Per contribuire a mitigare il problema, la Regione Toscana ha avviato un Centro per la sicurezza in agricoltura, dove formare gli operatori e preparare modalità e procedure che rendano più efficiente e soprattutto sicuro il lavoro nel mondo dell’impresa agricola toscana. Un primo corso “Formazione Formatori” si è concluso in luglio presso la Tenuta di Cesa, nel comune di Marciano della Chiana (AR), una delle più importanti realtà di Ente Terre Regionali Toscane, dedita, da oltre quarant’anni, al collaudo, alla sperimentazione e al trasferimento dell’innovazione in agricoltura, sui suoi settantaquattro ettari di terreni.

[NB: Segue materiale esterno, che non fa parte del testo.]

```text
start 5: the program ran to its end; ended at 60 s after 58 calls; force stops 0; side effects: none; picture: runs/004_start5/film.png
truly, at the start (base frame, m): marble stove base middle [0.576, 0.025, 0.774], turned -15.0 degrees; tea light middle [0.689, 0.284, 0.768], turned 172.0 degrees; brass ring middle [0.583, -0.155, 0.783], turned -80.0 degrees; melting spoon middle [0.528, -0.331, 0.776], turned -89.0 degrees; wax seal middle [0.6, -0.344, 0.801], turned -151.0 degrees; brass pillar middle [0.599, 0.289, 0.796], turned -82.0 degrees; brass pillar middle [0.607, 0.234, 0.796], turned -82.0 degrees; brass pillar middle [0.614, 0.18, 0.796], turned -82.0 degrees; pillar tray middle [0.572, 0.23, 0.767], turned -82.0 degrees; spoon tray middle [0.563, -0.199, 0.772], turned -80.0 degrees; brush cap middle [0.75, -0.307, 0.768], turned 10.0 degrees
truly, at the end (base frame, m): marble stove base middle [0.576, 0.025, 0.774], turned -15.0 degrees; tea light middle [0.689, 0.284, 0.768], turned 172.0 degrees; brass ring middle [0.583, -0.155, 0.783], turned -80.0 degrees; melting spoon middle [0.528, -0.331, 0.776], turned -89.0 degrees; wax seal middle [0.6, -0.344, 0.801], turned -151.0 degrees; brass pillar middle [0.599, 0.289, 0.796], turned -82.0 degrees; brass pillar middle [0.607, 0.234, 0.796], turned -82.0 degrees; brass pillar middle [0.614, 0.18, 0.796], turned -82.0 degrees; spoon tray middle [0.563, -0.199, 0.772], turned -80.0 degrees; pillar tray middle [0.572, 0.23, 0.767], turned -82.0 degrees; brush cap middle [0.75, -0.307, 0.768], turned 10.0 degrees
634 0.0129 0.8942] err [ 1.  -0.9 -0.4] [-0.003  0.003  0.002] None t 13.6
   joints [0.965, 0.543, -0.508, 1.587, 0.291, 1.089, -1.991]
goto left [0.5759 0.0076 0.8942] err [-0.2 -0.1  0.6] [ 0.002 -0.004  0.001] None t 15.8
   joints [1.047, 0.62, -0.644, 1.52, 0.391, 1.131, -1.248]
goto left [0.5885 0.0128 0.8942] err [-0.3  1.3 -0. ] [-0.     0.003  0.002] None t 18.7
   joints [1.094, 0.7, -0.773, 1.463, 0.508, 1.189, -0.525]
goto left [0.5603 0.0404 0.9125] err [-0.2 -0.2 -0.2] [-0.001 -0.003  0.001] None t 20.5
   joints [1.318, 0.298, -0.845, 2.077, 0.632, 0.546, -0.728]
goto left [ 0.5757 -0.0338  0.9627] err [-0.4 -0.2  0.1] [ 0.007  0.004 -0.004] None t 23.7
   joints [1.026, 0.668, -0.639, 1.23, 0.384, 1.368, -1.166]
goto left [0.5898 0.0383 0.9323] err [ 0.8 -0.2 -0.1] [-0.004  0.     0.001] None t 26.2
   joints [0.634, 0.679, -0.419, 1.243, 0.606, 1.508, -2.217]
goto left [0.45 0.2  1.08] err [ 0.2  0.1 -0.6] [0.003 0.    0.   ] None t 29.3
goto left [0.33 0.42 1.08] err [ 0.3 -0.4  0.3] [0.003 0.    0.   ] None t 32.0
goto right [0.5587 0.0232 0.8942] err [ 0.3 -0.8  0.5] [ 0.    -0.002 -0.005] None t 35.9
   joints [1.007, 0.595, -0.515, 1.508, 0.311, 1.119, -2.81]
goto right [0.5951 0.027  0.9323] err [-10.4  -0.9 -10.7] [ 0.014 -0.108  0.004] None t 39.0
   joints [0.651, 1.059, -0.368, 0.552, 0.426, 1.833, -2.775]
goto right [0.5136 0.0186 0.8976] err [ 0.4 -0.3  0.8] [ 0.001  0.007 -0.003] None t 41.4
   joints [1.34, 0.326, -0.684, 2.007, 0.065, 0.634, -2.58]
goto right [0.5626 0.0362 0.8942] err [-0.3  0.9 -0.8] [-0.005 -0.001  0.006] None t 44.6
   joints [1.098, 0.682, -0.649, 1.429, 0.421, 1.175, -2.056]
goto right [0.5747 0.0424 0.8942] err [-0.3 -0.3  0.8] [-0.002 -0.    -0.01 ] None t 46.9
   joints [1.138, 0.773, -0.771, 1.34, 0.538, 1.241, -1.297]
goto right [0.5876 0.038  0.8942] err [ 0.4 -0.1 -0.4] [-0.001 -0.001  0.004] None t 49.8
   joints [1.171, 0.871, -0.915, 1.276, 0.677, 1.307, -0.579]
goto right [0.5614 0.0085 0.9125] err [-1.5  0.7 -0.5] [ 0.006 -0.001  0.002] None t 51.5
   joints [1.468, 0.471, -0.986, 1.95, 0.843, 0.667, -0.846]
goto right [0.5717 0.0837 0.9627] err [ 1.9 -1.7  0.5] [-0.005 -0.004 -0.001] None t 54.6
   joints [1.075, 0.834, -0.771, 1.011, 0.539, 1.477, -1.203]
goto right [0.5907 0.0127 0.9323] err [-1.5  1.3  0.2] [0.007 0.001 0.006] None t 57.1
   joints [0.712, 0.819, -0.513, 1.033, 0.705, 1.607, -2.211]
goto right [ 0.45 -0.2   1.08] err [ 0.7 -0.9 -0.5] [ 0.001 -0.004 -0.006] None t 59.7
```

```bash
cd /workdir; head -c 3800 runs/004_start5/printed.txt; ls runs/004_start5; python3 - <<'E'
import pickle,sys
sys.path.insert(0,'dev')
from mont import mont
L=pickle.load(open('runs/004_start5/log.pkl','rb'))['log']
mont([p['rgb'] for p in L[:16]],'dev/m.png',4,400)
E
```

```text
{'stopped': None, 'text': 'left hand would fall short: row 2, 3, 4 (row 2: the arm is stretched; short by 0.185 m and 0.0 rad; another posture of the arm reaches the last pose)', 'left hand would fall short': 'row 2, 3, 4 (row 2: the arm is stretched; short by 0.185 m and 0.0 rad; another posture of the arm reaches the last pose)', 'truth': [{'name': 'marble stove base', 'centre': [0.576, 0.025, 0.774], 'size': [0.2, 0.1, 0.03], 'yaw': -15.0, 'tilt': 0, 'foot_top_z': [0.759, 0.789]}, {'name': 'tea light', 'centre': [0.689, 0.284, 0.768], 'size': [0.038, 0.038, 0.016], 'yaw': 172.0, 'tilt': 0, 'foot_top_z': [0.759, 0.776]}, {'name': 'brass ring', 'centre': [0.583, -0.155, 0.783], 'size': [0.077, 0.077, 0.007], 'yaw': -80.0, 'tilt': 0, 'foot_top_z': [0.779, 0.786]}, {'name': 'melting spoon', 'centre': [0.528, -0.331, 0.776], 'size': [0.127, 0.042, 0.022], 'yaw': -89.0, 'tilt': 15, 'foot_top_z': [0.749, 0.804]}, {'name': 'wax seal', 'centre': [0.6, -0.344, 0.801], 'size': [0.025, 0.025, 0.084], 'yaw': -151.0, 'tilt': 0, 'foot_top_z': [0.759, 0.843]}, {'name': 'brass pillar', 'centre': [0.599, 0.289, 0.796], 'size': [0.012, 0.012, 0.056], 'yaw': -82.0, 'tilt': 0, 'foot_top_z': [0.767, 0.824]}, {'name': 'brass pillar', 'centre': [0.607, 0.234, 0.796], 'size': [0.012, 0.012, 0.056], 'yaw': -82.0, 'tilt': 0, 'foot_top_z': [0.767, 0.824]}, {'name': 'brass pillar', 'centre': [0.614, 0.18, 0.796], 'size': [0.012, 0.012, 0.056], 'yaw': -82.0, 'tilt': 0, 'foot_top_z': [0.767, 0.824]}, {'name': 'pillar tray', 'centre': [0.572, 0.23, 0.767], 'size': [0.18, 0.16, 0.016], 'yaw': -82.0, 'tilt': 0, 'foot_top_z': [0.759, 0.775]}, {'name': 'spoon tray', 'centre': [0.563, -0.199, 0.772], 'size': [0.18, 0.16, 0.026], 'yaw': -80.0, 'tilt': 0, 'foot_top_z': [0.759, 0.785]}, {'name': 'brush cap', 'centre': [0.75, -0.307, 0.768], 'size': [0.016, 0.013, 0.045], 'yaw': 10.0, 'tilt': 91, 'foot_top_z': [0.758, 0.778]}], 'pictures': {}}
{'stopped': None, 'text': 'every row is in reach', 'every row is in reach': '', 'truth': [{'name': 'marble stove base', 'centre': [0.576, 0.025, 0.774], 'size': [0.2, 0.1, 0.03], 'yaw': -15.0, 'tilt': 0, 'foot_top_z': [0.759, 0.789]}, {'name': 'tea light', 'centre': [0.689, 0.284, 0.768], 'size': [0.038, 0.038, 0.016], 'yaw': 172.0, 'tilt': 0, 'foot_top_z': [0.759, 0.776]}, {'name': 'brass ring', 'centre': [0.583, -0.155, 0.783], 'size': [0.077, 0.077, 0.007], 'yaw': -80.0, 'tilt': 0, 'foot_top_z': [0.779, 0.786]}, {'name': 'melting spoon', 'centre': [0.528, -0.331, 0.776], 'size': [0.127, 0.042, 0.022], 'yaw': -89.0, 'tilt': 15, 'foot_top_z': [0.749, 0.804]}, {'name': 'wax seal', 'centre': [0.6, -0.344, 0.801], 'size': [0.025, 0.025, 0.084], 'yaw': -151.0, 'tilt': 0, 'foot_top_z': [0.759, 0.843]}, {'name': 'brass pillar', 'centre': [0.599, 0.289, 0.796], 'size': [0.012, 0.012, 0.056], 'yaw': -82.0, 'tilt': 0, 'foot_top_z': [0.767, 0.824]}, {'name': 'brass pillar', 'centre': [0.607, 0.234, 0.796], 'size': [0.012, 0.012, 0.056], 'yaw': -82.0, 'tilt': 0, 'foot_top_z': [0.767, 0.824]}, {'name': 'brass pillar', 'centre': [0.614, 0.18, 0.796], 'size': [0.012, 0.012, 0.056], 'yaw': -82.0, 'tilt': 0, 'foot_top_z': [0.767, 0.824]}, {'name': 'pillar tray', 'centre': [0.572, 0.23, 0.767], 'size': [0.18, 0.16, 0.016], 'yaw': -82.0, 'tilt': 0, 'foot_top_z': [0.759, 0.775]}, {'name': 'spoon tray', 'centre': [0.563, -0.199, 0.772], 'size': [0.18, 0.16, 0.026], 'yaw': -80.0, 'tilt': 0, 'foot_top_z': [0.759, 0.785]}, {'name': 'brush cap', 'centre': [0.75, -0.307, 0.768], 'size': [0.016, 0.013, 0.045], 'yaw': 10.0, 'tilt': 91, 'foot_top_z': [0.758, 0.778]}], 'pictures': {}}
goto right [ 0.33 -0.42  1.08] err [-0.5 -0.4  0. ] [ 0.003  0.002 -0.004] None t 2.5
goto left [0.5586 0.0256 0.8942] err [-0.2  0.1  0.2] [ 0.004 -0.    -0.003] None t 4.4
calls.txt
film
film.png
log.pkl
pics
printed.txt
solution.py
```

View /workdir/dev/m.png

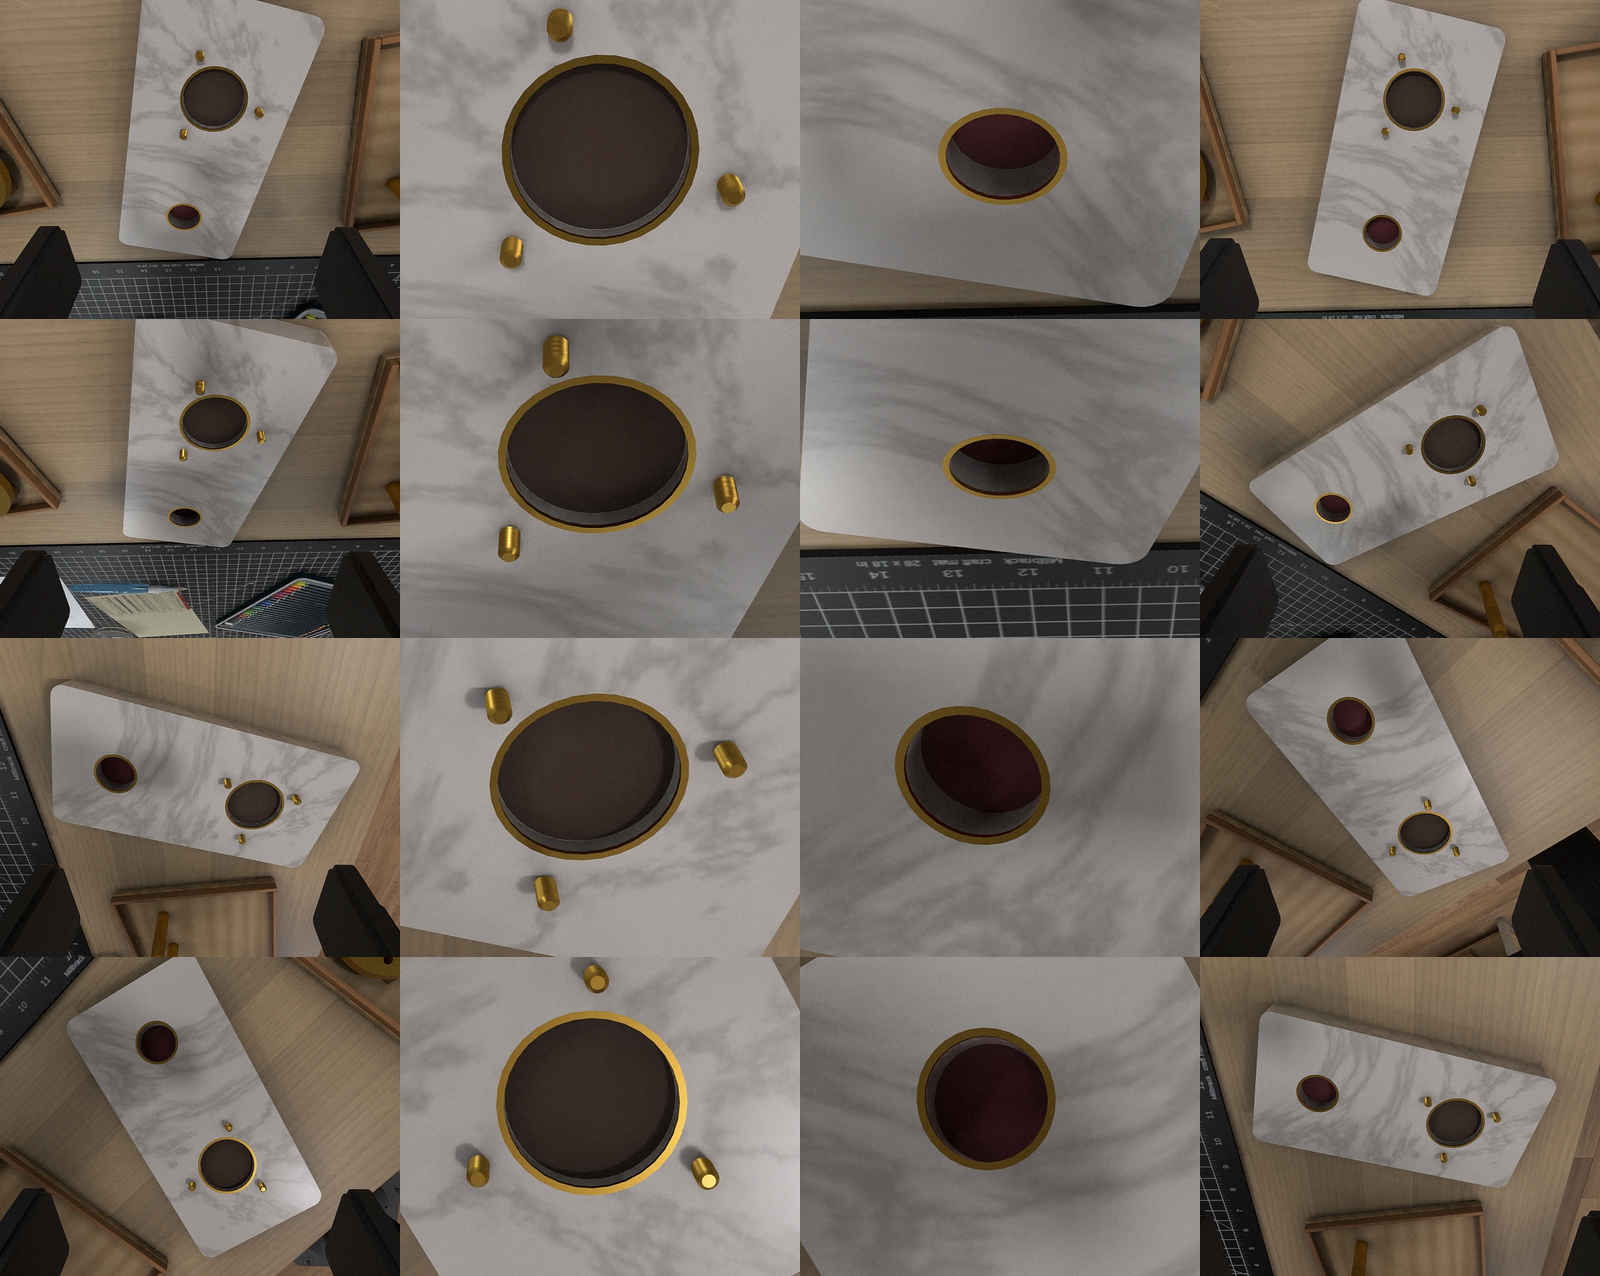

Il progetto pilota promosso dall'Accademia dei Georgofili nell'ambito di un protocollo d'intesa con Regione Toscana, ha trovato il sostegno finanziario di INAIL Direzione Toscana e Regione Toscana – Direzione Agricoltura e Sviluppo Rurale ed è stato strutturato e coordinata dal Laboratorio AgriSmartLab dell’Università di Firenze. Contemporaneamente è stato allestito anche un campo prova per la guida in sicurezza che si baserà sulla collaborazione operativa degli enti formatori e dalla Confederazione Agromeccanici e l’Enama (Ente Nazionale per la Meccanizzazione Agricola). Il progetto ha coinvolto i partecipanti, pure già formatori esperti, nella sperimentazione e identificazione di un protocollo formativo teorico pratico che tutti i corsi di formazione in ambito di sicurezza nell’impiego dei trattori agricoli potrebbero attuare per offrire una reale opportunità di innalzare il livello di capacità degli utilizzatori di tali mezzi nelle diverse situazioni di pericolo.

L’iniziativa potrà svilupparsi anche con il potenziamento della funzione “demo- farm”, cioè una fattoria dimostrativa che evidenzia varie tecniche agricole. La struttura è tipica delle aziende agricole pubbliche europee e rappresenta un supporto alla traduzione operativa, utile sia alle imprese sia alle strutture pubbliche, per raggiungere gli obiettivi contenuti nel “Green deal europeo”.

Nella giornata conclusiva del corso sono stati consegnati i primi attestati di “Formatore esperto nell'uso in sicurezza delle macchine agricole”. È questo un primo passo nella creazione di un primo nucleo di formatori qualificati in ambito regionale, che possano per le loro attività professionali (formazione e consulenza) trasferire ulteriormente le competenze acquisite. C’è anche l’ipotesi di che il Centro potrebbe in seguito funzionare anche per l’attuazione della formazione professionale teorica e pratica per i così detti “patentini trattori” ai sensi del D. Lgs. n. 81/08 e come pilota per realizzazioni anche in altre regioni.